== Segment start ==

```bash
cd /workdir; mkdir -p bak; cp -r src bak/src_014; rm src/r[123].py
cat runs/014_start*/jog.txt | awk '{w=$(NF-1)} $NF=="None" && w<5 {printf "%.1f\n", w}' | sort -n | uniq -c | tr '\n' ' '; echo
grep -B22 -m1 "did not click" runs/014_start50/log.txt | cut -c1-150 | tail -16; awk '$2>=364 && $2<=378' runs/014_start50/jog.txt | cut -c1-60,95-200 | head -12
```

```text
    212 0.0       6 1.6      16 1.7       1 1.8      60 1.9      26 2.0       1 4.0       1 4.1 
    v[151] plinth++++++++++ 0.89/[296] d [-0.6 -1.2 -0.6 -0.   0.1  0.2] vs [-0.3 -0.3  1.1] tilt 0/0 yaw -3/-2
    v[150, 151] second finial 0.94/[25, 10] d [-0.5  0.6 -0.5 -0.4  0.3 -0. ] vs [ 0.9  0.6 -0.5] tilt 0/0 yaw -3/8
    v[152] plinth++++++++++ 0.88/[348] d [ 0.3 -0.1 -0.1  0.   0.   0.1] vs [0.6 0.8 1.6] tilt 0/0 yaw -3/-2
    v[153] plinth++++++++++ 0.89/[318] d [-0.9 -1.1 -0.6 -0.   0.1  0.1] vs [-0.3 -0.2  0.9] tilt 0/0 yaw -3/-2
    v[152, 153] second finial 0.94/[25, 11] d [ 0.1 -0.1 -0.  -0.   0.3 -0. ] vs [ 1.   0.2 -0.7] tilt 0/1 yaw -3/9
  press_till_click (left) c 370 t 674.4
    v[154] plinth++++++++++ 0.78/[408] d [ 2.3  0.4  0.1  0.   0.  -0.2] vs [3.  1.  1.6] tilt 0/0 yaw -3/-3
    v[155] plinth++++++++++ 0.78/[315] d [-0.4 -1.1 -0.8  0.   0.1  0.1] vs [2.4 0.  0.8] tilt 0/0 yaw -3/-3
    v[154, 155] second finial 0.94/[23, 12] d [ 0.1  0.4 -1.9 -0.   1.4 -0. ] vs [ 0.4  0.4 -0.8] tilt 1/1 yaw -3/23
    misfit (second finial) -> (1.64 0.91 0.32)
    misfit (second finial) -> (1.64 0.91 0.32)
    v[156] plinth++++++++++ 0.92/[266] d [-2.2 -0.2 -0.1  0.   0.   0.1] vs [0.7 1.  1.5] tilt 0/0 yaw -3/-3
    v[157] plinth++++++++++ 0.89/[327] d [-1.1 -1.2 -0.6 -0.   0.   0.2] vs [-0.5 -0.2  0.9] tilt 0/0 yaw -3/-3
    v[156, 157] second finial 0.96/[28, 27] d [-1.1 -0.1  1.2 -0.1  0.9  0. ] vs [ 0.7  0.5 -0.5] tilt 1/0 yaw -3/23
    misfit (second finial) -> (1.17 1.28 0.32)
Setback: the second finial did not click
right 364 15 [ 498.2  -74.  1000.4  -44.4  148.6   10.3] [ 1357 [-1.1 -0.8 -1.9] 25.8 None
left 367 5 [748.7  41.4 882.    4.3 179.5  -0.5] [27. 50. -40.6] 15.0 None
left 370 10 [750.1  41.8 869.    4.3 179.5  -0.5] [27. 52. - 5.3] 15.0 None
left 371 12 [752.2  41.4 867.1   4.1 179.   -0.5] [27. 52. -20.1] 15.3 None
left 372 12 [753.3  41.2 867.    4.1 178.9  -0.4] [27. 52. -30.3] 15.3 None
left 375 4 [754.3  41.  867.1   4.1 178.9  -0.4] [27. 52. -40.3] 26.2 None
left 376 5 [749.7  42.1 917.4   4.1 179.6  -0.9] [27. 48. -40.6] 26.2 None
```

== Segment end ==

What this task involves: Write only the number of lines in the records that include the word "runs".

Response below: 2